The crux is that many Aussie business leaders think purchasing a cyber liability insurance policy is the end of their job. Cyber coverage — check; now, we’re safe. But think again. Insurers are scratching their heads in disbelief and placing more responsibility on business owners.

For example, insurers are lowering limits, increasing premiums, and questioning how their clients mitigate cyber risks. Some will deny a claim if a business can’t prove they followed best cybersecurity practices. Others declare various companies as “uninsurable” if they lack cybersecurity knowledge and have a blase approach.

The lesson here? First, get (and stay) in the know. Second, cyber liability insurance alone isn’t enough. We must mitigate the threat of cyberattacks and follow best practices to fill the gap in cybersecurity, or we’re toast.

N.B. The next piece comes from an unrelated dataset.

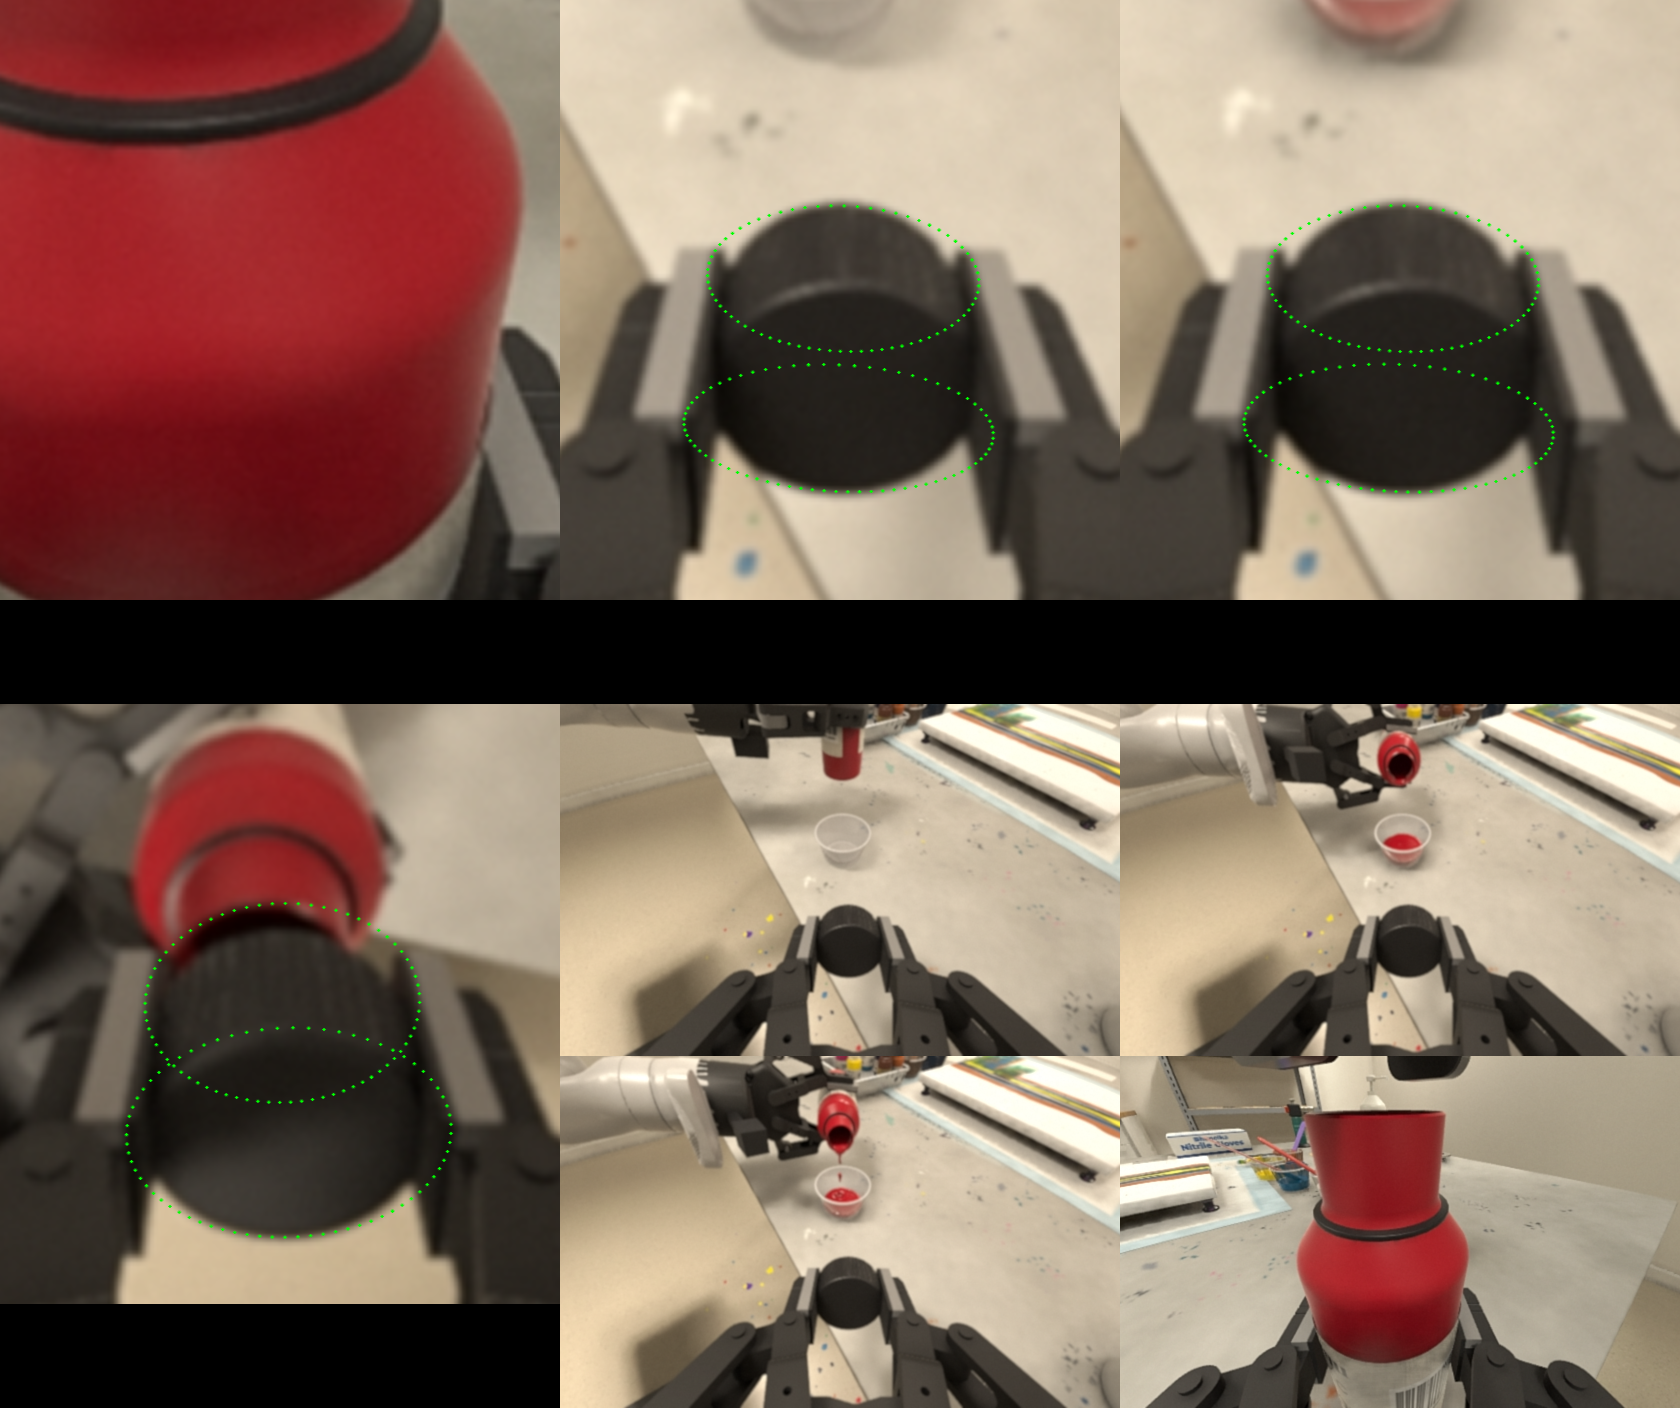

Property Insurance Could Skyrocket Due to Climate Risks

By now, we all know that our climate is changing rapidly. What many of us don’t know is how the climate risks we face will shape our future. But insurers have an idea. According to Deloitte, insurance regulators have started to sharpen their focus, addressing the risk and hoping to achieve more resilience in the future.

However, climate risks will undoubtedly impact our lives and insurance premiums in the next twenty years. Swiss re predicts climate risks to add $183 billion to property insurance costs by 2040. Fingers crossed that the cost hike won’t be too jagged a pill for property owners to swallow.

California Wildfires Make Insurers Rethink Their Strategy

While one part of the US is flooding, the other part is on fire. And insurers are feeling the hurt from both sides of the country. That said, the California wildfires are on track to break loss records, ruining tens of thousands of homes and buildings. But insurers weren’t too surprised as many had already dropped policies in various counties based on the increased fire risk.

Unfortunately, more insurers are following suit — residential and commercial — refusing to insure properties in the “hot zones.” Policies aren’t being renewed, and many requests for insurance have been blatantly denied. We see it first hand, too, as we experience difficulty placing coverage in Northern California. So, property owners must decide if rebuilding is worth it. “Will we get insurance?” many are asking. And the answer, sadly, is that we simply don’t know at this point.

Cognizant’s $95M Settlement With Shareholders — Will Insurers Pay It?

From our experience, it’s not uncommon for directors and officers to expect their insurance carriers to pick up the bulk of a D&O settlement. The real question is always whether they will. It’s no different in the massive class action settlement case involving the technology company, Cognizant.

According to Insurance Journal, “Cognizant Technology Solutions Corp. has reached a $95 million settlement to resolve a lawsuit accusing the information technology services company of defrauding shareholders by concealing bribes to officials in India.” So, will Cognizant’s carrier pay up? Only time will tell; however, while we all hold our breath, tell us what you think.